Today I decided to challenge this perception. I think there is lots of evidence that I (you too) have fought many lifelong battles and they didn’t tire me down.

— resist the brainwash, cosmic-ray of self-pity in the context of peer-benchmark
wrong priorities
OC-effective
— eg@Promethean: yoga
On the other hand, my forward-bend daily practice in Sec 1 was clearly unsustainable, torturous
— eg@Promethean: chin-up .. see separate blogpost
— eg: coding drill .. a harder struggle for my peers than for me
— eg: English listening, speaking, writing … felt like a lifelong battle until middle of my NUS years
review English vocab .. not a battle for me, but for other peple such as millions of English learners
==== less specific, milder (but lifelong) struggles
— eg: take the stairs once a while when everyone is taking the elevator/escalator
— eg@Promethean: brushing/flossing teeth, esp. with fixed retainer
— eg: math .. a struggle for my kids, and most students until they can opt out like in high school

say-no-to 1 cake at a time: 千里之行始于足下

k_daily_battle

Many dieters feel hopeless about cutting down one cake slice … because the next meal would see a wipe-out of this “improvement”.  Promethean[def] struggle.

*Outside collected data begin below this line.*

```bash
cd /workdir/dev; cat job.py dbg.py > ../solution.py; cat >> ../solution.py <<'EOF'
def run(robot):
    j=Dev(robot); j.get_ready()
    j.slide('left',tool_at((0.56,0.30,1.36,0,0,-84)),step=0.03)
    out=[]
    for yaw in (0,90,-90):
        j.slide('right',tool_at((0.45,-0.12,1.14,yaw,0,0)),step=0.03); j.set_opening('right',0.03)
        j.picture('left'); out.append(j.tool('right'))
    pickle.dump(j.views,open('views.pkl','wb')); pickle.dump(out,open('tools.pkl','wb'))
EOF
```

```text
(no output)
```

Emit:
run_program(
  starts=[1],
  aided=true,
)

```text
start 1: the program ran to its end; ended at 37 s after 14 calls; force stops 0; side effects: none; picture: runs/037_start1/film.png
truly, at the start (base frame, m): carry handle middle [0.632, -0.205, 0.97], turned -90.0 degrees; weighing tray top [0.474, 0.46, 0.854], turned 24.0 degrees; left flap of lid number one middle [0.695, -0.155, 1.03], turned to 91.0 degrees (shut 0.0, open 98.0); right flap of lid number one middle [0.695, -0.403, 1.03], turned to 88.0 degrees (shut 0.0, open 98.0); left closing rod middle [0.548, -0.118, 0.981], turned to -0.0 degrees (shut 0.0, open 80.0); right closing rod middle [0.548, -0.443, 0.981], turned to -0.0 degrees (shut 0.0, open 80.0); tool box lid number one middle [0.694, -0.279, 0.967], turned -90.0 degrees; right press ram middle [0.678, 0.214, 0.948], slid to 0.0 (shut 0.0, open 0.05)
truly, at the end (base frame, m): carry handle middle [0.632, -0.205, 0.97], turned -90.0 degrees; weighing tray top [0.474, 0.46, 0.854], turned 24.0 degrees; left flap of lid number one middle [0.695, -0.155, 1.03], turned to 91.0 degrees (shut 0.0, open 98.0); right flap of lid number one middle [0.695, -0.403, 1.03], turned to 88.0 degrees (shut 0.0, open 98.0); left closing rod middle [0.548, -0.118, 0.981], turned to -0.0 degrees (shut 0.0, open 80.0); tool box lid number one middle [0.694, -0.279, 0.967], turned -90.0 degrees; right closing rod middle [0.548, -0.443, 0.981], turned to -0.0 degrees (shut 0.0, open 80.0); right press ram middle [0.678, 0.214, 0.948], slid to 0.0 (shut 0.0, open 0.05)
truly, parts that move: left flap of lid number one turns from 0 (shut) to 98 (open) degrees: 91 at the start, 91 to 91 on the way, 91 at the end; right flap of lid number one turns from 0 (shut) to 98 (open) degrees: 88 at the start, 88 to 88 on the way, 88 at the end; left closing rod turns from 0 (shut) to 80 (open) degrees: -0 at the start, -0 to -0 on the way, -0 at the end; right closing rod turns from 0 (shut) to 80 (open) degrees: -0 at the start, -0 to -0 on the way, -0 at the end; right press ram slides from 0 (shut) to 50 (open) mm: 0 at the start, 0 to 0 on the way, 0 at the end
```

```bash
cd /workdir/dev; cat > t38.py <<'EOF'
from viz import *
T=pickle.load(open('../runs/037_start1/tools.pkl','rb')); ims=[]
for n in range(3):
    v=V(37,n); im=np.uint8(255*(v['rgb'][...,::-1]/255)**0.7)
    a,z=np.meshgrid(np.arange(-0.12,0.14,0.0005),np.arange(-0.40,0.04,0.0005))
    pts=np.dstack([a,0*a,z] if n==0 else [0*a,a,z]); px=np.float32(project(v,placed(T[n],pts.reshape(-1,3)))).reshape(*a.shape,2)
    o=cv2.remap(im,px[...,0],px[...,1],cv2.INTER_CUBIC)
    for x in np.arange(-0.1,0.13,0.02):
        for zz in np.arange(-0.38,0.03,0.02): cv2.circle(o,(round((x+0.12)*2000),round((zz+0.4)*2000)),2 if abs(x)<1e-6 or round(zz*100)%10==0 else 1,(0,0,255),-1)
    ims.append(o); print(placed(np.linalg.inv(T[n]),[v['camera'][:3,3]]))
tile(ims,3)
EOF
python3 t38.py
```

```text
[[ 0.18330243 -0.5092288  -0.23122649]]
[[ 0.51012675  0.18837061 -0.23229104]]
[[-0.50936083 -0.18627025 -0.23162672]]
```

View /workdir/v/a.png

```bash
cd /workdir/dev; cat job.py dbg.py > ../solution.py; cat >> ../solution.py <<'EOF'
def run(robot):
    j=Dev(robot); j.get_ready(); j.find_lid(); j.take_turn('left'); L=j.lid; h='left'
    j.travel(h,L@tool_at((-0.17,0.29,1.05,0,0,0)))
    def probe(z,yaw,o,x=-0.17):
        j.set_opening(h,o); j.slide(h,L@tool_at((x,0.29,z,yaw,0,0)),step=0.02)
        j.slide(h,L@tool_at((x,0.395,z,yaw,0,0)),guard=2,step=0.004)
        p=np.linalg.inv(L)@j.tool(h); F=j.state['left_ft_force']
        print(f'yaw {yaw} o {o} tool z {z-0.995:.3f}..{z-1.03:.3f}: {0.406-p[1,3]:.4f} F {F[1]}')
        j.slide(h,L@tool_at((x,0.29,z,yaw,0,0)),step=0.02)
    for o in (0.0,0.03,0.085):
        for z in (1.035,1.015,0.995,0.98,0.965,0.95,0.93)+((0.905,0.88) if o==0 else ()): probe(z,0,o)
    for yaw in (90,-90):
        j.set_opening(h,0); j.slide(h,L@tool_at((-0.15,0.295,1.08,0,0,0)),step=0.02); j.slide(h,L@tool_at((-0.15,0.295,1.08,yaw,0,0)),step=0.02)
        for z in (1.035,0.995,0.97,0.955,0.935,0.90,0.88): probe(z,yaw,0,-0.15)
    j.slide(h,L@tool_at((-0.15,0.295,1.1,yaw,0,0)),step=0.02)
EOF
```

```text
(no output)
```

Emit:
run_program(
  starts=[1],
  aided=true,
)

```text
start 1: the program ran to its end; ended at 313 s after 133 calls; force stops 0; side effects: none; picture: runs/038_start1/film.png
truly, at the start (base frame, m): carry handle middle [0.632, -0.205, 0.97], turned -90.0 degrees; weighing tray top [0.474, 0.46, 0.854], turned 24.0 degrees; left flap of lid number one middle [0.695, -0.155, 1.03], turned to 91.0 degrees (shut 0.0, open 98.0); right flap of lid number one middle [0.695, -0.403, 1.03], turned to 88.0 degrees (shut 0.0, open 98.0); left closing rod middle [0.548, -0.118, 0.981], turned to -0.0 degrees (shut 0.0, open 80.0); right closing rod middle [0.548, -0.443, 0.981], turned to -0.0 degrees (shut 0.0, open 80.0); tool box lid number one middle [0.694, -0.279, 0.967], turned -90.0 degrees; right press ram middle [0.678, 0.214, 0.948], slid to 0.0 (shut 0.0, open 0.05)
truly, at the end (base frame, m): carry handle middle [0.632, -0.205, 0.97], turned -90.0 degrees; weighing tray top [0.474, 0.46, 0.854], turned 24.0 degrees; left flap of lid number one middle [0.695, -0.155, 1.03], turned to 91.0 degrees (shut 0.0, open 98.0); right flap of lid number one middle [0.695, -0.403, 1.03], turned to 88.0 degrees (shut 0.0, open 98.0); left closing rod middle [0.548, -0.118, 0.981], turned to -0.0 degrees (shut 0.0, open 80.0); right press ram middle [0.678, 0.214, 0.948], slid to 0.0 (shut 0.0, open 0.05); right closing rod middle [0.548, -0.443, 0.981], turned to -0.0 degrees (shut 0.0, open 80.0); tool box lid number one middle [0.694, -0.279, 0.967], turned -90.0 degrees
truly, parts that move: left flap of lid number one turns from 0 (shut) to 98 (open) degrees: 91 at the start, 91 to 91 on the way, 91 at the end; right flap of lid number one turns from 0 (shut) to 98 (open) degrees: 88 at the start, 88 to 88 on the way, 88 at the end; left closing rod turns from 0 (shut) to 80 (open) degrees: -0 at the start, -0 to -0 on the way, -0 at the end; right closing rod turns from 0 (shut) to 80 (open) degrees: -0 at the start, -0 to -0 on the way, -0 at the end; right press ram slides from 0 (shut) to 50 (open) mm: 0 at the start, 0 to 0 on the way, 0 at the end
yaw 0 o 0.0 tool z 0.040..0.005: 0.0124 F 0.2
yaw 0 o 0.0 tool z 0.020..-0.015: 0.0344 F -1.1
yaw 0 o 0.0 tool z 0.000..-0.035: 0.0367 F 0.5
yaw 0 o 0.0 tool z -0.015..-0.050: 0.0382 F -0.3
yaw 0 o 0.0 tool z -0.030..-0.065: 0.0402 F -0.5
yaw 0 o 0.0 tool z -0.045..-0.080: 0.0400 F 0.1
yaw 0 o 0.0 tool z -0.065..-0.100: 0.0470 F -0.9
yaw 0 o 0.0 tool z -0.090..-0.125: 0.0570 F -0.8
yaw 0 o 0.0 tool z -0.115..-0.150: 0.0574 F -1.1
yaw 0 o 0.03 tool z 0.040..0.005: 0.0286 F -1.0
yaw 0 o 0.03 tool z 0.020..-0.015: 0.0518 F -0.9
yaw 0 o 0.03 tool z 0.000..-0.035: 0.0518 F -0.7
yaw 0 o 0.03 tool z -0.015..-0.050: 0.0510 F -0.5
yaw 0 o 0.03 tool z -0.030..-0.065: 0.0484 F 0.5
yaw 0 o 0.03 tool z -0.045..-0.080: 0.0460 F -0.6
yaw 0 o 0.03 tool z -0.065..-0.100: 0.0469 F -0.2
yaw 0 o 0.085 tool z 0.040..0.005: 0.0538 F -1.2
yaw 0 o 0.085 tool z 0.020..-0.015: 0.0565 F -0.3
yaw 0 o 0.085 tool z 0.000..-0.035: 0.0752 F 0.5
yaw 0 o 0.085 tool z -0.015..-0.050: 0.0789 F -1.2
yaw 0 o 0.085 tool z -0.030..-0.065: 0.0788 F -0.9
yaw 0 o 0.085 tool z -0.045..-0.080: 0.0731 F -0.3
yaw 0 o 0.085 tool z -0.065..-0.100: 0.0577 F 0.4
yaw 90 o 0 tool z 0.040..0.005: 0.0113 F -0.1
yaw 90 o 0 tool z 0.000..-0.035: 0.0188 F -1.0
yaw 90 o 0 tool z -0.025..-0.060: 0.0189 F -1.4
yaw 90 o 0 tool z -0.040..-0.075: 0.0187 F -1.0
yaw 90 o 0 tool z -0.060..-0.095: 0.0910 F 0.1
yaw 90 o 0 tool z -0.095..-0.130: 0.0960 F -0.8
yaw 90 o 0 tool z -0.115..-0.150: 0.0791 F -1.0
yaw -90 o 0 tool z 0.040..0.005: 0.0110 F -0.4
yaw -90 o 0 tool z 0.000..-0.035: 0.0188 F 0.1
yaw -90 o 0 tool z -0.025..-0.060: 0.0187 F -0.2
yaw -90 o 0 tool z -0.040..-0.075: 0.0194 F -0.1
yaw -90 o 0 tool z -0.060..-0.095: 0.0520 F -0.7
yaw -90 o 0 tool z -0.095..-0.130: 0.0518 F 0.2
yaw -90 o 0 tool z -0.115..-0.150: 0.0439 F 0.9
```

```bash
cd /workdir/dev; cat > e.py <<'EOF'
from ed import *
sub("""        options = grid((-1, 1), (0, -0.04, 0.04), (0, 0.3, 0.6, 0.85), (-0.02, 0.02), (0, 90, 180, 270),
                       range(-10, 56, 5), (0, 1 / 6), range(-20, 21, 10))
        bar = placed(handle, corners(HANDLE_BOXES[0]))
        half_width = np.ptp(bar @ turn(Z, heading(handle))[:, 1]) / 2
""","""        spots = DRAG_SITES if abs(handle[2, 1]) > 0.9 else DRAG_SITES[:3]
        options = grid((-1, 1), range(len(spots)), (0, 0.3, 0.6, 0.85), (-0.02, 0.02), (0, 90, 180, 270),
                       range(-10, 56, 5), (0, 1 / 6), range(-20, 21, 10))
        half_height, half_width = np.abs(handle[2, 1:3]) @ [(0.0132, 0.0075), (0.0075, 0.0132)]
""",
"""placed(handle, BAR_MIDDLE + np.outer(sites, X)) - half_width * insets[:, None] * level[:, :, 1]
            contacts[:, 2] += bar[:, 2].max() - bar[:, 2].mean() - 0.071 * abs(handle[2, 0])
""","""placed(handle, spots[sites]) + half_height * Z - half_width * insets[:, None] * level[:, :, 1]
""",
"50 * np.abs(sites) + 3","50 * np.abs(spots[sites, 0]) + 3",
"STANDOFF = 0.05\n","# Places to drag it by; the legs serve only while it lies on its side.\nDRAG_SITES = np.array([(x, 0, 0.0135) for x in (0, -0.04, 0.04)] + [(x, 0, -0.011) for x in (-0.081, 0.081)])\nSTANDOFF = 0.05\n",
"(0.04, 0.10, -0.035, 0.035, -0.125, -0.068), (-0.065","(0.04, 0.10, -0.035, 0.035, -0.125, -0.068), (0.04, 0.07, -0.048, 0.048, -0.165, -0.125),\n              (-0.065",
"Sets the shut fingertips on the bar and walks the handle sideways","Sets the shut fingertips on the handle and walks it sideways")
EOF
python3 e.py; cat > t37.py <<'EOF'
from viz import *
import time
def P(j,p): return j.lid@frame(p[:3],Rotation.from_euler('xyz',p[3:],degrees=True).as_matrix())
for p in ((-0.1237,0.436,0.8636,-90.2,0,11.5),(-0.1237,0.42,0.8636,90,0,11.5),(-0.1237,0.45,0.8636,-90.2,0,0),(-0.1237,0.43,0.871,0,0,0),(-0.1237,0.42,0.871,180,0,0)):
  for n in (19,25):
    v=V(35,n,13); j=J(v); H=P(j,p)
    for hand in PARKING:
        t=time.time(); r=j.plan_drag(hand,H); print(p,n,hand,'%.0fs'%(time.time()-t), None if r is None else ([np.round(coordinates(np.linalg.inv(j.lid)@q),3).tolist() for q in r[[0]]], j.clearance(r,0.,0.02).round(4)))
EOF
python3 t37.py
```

If you believe the temptation is always bigger than your resolve, then you would feel hopeless fighting it.

In reality, every successful dieter started by saying no to one cake.

We slowly change our diet habits and combat the temptation. The temptation is not always bigger than us. We are not doomed.